Другое дело Вадик. Он уже в 12 лет издал первый свой сборник детских стихов. А к 25 годам у него уже было издано 5 поэтических книг. Но мнения о нём, как о поэте, при этом были самые противоречивые. Одни считали его чуть ли не гением, другие – чистой воды графоманом. Я, конечно, относился к числу первых. Наверное и потому, что Вадик был для меня как бы я сам, возвратившийся из прошлого и успешно реализующий то, от чего я отказался, чему не поверил и от чего отступился. Меня часто пугало, что порой я находил в его стихотворениях не только отдельные стихи, но и целые строфы, буквально дословно совпадающие с написанным мной когда-то. И я всегда терпеливо внушал ему, чтобы он особо сильно не расстраивался из-за глупых, грубых, невежественных, да и просто продиктованных иногда завистью, нападок на его стихи. А он всегда сильно расстраивался, становился порой просто больным после встречи с каким-нибудь очередным критиканом, поэтом-неудачником, мнящим себя местным Белинским.

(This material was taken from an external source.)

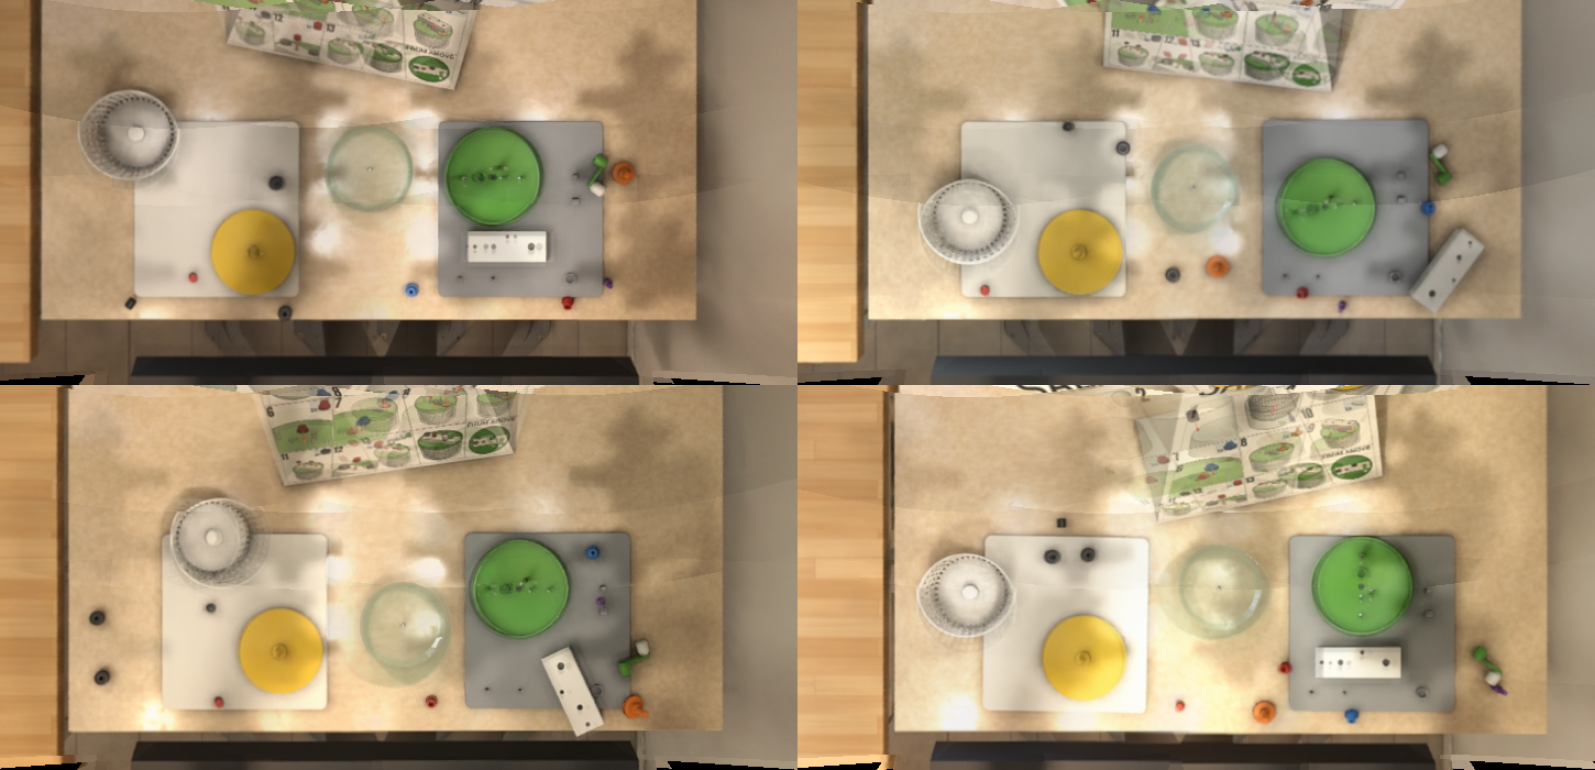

Вот и в тот раз мы сидели с ним на скамейке безлюдного парка тёплой и звёздной июньской ночью, и он с горечью делился со мной своими невесёлыми раздумьями. Теперь я вновь и вновь вспоминаю ту ночь, вижу перед собой его бледное, тонкое лицо, его огромные, чёрные, сверкающие глаза, из-за которых он всегда казался мне до испуга похожим на инопланетянина, и всё то, что он мне говорил тогда. Он говорил о том, что недавно его пишущие знакомые, два писателя, два поэта, талантливый журналист, прочитав последнюю книгу его стихов, как-то не сговариваясь, в один голос стали советовать ему попробовать писать прозу. «Я отказался, - печально и без возмущения, но с явно ощутимой внутренней душевной болью в голосе, не то рассказывал, не то исповедовался он мне. – Я искренне сказал каждому из них одно и то же, что не чувствую в себе абсолютно никакого желания и способности писать художественную прозу».
Я слушал Вадика не перебивая, зная, что ему хочется и надо высказаться, «вынести из себя» то, что его мучило и беспокоило.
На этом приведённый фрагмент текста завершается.